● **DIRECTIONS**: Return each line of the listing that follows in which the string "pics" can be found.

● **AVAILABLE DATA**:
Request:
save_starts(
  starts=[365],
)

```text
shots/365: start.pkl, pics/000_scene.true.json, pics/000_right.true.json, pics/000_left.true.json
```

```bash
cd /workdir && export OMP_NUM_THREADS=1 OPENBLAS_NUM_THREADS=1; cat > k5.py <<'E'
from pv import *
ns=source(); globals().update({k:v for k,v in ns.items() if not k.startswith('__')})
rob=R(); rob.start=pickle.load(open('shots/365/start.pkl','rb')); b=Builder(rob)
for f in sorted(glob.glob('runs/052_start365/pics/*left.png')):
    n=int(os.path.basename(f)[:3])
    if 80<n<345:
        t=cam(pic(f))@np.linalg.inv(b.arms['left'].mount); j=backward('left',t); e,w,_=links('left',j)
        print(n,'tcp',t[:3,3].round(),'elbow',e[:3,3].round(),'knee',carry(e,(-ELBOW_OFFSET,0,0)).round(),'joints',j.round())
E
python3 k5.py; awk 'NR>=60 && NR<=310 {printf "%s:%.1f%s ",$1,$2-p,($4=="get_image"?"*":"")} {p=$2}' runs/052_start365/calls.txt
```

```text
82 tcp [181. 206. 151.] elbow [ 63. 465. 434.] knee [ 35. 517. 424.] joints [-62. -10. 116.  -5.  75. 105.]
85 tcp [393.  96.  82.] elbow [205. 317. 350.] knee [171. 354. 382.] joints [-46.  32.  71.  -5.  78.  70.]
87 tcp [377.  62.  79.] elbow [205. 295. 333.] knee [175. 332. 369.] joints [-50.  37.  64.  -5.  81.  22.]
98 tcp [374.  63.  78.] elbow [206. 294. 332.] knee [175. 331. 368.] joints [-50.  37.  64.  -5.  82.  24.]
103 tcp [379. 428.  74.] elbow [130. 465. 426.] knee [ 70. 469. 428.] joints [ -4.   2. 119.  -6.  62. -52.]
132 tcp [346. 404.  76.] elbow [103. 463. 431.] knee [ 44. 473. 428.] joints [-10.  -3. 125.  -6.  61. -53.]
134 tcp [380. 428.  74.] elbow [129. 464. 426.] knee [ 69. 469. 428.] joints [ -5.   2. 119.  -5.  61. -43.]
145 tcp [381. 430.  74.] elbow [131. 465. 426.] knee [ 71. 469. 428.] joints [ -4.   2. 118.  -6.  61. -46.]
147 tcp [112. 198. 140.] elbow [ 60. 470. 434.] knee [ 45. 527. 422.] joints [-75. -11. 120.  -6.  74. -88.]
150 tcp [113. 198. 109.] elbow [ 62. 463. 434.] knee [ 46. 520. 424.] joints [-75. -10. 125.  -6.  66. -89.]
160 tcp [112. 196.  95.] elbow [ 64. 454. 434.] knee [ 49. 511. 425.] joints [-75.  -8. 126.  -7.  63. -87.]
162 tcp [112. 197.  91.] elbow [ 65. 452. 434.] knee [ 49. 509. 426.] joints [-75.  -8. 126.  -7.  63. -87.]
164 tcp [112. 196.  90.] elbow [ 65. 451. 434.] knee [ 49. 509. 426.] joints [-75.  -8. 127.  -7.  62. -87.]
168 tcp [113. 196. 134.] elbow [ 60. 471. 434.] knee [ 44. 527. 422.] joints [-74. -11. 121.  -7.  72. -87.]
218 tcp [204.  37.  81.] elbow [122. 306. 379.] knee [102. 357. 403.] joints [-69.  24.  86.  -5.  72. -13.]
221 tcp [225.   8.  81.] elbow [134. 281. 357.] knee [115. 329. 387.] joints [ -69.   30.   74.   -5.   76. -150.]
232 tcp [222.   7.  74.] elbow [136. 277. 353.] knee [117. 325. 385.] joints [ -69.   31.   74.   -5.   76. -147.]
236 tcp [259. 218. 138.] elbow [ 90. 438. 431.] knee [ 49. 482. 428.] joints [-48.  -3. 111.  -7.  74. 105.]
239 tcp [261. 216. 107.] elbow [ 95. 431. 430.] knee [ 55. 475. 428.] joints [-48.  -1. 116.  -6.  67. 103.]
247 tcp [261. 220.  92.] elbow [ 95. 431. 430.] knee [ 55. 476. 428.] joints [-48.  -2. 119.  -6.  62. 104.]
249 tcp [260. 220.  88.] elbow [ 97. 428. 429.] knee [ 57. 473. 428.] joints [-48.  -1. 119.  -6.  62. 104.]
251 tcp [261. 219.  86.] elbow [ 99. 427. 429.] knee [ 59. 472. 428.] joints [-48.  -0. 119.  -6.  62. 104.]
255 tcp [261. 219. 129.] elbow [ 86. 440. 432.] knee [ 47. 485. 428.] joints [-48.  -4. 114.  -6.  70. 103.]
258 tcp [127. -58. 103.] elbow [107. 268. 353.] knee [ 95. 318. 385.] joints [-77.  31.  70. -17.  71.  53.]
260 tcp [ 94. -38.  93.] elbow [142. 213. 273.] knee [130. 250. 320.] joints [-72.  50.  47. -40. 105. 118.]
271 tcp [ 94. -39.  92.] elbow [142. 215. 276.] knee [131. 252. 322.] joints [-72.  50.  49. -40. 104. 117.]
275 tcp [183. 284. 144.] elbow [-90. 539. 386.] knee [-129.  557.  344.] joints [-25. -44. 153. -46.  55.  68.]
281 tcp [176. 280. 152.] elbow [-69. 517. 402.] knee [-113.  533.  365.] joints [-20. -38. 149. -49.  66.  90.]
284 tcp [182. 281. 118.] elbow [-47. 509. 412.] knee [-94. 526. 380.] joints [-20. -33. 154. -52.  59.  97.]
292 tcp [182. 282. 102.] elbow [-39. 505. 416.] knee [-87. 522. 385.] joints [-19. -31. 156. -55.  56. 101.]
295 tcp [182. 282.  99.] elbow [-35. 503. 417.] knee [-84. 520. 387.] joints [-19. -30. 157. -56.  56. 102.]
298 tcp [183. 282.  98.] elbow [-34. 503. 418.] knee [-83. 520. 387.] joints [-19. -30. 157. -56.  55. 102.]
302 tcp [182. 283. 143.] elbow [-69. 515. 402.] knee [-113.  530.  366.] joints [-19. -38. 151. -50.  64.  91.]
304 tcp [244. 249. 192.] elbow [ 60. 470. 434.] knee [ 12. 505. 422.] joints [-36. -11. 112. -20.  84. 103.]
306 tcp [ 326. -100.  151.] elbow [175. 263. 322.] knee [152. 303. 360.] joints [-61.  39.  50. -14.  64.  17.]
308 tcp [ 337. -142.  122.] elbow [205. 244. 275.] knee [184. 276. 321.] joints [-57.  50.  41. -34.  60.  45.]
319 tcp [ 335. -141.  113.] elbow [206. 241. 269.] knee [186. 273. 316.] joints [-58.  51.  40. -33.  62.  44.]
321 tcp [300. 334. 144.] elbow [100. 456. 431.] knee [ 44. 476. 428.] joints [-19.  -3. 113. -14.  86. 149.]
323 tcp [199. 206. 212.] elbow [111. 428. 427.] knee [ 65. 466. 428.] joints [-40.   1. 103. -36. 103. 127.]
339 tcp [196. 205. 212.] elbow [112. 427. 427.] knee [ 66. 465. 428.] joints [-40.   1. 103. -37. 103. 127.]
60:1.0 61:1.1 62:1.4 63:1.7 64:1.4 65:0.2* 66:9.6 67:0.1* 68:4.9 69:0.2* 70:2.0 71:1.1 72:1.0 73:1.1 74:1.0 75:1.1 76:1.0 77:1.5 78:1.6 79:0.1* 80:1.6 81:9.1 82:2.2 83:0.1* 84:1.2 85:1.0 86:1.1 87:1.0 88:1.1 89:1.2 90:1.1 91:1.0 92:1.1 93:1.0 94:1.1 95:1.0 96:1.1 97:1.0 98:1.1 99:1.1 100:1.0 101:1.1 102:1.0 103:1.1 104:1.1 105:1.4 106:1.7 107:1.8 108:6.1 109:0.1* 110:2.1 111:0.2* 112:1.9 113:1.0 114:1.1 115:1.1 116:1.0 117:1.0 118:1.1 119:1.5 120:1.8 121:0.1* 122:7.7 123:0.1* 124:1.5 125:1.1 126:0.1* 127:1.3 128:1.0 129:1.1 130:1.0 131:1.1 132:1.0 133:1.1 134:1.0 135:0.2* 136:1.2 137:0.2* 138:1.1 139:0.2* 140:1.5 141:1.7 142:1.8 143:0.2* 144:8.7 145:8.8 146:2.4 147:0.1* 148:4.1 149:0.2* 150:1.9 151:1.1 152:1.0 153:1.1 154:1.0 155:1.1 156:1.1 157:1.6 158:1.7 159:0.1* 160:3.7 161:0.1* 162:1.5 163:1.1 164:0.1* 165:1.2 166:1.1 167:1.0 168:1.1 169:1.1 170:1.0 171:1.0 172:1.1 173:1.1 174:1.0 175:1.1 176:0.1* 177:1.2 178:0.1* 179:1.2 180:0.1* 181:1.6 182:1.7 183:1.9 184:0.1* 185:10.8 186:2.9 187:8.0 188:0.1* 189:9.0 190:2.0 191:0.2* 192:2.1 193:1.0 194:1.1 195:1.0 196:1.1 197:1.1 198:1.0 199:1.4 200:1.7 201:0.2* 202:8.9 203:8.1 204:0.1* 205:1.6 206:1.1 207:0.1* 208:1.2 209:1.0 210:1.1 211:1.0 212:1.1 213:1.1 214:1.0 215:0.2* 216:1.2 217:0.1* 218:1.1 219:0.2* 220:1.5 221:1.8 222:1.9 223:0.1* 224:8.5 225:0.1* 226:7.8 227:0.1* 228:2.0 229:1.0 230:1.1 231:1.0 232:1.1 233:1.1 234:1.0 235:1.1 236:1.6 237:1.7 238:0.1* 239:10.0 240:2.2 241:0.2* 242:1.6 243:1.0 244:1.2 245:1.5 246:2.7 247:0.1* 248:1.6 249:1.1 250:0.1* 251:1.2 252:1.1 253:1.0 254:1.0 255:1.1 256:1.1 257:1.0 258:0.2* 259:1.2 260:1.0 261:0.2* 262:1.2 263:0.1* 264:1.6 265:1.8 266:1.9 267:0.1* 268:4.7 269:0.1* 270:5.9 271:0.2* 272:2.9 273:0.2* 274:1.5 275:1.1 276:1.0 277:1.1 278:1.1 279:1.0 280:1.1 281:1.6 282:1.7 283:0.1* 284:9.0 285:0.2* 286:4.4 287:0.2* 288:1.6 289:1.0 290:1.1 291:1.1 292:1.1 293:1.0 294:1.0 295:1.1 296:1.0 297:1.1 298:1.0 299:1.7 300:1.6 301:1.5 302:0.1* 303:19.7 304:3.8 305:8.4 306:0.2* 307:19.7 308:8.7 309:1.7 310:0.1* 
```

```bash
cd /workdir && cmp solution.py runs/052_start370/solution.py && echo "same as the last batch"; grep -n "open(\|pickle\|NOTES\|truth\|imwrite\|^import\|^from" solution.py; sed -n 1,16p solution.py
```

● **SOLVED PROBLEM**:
shots/365: start.pkl, pics/000_scene.true.json, pics/000_right.true.json, pics/000_left.true.json
for f in sorted(glob.glob('runs/052_start365/pics/*left.png')):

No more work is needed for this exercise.